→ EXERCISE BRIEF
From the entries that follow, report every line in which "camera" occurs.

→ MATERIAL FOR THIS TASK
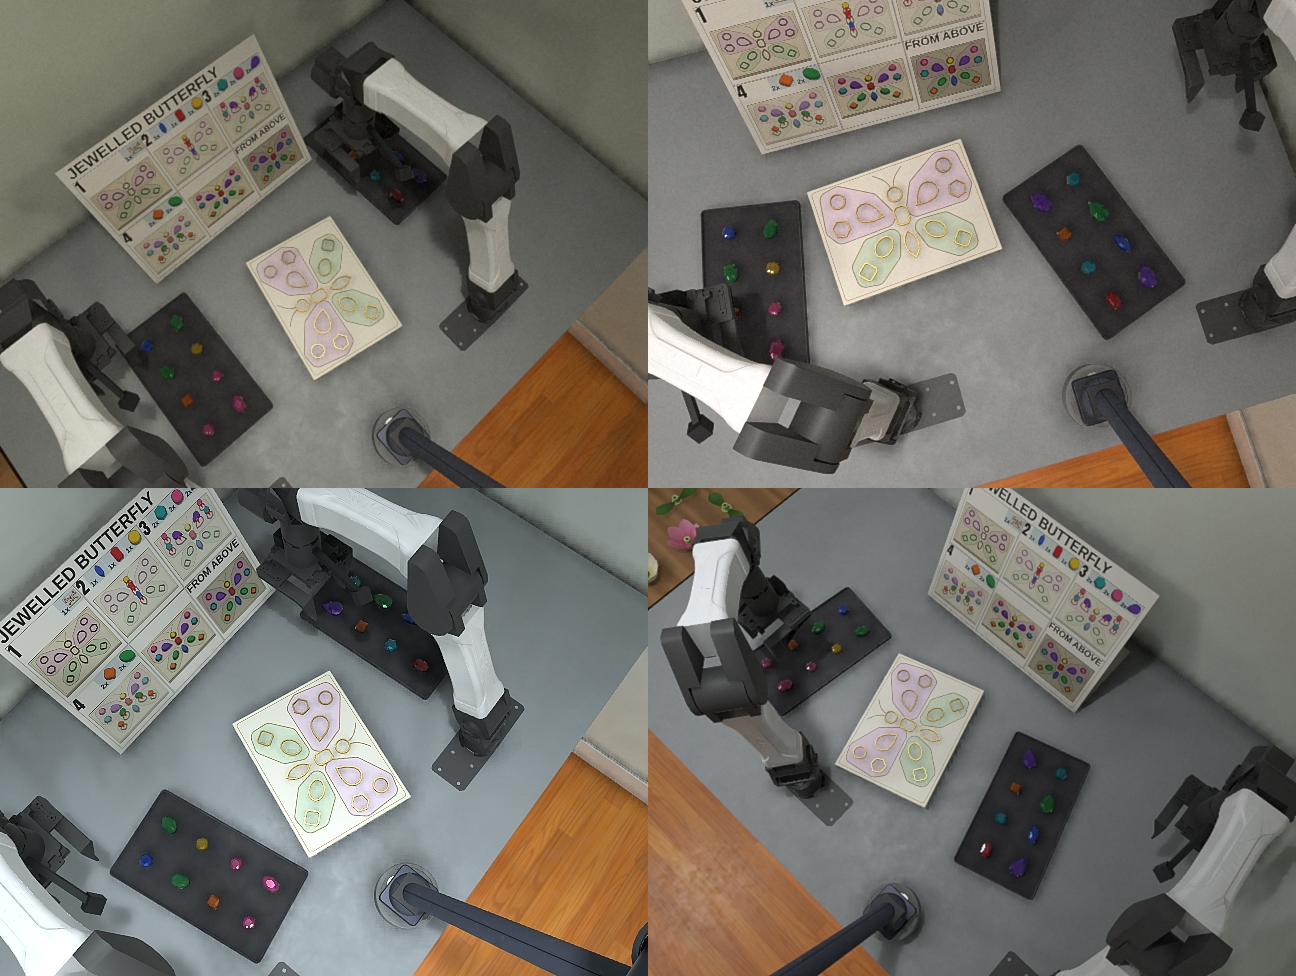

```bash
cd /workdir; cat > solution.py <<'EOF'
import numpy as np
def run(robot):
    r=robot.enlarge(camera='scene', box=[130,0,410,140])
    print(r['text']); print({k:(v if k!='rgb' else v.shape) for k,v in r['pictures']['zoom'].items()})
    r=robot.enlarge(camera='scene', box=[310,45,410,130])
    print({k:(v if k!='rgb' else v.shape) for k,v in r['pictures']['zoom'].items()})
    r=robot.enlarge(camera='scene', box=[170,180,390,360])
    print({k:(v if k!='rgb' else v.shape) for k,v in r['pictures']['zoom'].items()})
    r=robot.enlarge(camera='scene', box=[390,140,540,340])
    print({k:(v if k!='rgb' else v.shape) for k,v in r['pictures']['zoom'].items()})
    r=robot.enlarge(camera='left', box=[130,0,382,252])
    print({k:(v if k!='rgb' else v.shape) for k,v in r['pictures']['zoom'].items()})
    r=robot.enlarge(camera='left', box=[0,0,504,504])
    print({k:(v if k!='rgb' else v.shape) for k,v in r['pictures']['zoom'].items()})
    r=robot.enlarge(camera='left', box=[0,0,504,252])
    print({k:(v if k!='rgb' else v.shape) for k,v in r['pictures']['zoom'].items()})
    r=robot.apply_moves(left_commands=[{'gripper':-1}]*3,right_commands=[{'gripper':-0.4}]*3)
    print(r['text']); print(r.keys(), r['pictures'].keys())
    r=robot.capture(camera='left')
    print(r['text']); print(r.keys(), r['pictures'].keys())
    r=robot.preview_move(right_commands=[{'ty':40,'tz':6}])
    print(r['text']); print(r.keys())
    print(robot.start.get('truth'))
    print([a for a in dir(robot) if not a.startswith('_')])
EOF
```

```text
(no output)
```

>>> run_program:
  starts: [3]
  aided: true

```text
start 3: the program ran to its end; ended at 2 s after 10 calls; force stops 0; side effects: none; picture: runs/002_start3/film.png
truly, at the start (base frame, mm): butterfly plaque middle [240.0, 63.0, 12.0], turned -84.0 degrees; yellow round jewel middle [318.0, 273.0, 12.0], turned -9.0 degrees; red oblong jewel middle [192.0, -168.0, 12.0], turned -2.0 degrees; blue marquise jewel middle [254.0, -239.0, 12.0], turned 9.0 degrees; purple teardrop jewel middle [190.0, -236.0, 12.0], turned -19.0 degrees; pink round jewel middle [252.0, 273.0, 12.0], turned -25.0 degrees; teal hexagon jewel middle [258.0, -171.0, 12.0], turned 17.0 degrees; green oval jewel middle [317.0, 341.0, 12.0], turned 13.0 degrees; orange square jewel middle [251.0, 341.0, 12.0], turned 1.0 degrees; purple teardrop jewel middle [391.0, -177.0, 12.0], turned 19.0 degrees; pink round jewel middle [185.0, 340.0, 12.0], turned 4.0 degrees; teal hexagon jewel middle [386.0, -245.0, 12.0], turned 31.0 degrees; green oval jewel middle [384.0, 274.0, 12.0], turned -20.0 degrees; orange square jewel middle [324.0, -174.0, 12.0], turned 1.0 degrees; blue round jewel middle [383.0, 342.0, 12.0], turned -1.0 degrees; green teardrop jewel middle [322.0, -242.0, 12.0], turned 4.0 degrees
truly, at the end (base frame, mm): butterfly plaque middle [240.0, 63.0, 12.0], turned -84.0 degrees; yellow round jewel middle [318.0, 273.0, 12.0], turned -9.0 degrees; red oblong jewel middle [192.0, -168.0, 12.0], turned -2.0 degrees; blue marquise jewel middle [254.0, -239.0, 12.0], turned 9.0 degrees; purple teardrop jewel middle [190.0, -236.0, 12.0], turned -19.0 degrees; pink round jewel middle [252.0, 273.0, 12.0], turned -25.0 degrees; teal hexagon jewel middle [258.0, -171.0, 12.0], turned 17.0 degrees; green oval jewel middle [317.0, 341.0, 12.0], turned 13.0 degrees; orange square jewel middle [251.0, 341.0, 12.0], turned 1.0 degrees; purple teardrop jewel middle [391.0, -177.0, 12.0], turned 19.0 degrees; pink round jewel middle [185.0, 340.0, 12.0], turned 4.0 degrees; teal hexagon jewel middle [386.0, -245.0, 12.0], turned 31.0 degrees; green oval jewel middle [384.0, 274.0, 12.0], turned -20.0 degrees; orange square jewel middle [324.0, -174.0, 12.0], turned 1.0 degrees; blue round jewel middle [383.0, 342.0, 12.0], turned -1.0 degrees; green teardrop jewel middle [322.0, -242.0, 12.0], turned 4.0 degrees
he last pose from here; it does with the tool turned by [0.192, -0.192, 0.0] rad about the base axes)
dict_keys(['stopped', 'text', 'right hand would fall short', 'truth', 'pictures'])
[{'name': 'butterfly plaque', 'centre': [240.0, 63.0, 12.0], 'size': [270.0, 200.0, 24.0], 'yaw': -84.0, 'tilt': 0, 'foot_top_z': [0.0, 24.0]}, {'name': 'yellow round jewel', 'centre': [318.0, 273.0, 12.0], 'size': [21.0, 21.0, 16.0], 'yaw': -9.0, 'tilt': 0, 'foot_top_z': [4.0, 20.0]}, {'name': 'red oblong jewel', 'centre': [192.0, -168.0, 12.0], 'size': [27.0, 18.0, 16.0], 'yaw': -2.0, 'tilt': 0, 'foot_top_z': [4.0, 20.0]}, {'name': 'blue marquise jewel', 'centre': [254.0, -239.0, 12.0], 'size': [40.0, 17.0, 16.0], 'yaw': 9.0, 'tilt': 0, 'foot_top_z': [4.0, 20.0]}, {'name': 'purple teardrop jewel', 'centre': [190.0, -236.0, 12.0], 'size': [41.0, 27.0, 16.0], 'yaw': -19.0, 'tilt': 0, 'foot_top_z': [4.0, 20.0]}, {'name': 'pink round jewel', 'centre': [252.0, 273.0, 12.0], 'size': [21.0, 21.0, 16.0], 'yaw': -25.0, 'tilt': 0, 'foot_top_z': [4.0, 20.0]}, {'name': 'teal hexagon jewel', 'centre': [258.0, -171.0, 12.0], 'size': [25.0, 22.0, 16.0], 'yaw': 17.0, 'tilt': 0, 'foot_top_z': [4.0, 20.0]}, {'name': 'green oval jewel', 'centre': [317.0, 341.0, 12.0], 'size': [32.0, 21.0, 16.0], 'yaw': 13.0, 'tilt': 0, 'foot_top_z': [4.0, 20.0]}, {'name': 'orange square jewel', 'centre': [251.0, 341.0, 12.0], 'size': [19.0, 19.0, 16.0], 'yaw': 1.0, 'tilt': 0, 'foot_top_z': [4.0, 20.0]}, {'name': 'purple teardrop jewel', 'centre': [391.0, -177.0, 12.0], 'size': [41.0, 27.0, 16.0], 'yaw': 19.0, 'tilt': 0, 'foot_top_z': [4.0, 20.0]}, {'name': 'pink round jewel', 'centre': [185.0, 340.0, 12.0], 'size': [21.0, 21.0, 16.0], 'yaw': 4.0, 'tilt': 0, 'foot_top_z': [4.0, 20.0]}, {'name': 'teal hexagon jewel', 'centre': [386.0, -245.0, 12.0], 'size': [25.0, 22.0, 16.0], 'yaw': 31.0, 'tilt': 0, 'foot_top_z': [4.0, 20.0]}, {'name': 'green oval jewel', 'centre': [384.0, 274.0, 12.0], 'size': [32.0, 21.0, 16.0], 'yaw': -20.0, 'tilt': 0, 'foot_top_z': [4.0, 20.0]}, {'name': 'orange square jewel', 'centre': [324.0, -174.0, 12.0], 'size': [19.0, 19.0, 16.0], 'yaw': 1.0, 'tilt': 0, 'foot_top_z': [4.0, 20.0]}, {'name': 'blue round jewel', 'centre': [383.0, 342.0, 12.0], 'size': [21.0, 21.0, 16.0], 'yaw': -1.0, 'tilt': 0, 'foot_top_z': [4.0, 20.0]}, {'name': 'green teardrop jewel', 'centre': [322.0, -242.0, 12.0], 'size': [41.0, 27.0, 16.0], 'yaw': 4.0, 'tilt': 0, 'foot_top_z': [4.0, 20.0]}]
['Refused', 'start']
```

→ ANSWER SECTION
    r=robot.enlarge(camera='scene', box=[130,0,410,140])
    r=robot.enlarge(camera='scene', box=[310,45,410,130])
    r=robot.enlarge(camera='scene', box=[170,180,390,360])
    r=robot.enlarge(camera='scene', box=[390,140,540,340])
    r=robot.enlarge(camera='left', box=[130,0,382,252])
    r=robot.enlarge(camera='left', box=[0,0,504,504])
    r=robot.enlarge(camera='left', box=[0,0,504,252])
    r=robot.capture(camera='left')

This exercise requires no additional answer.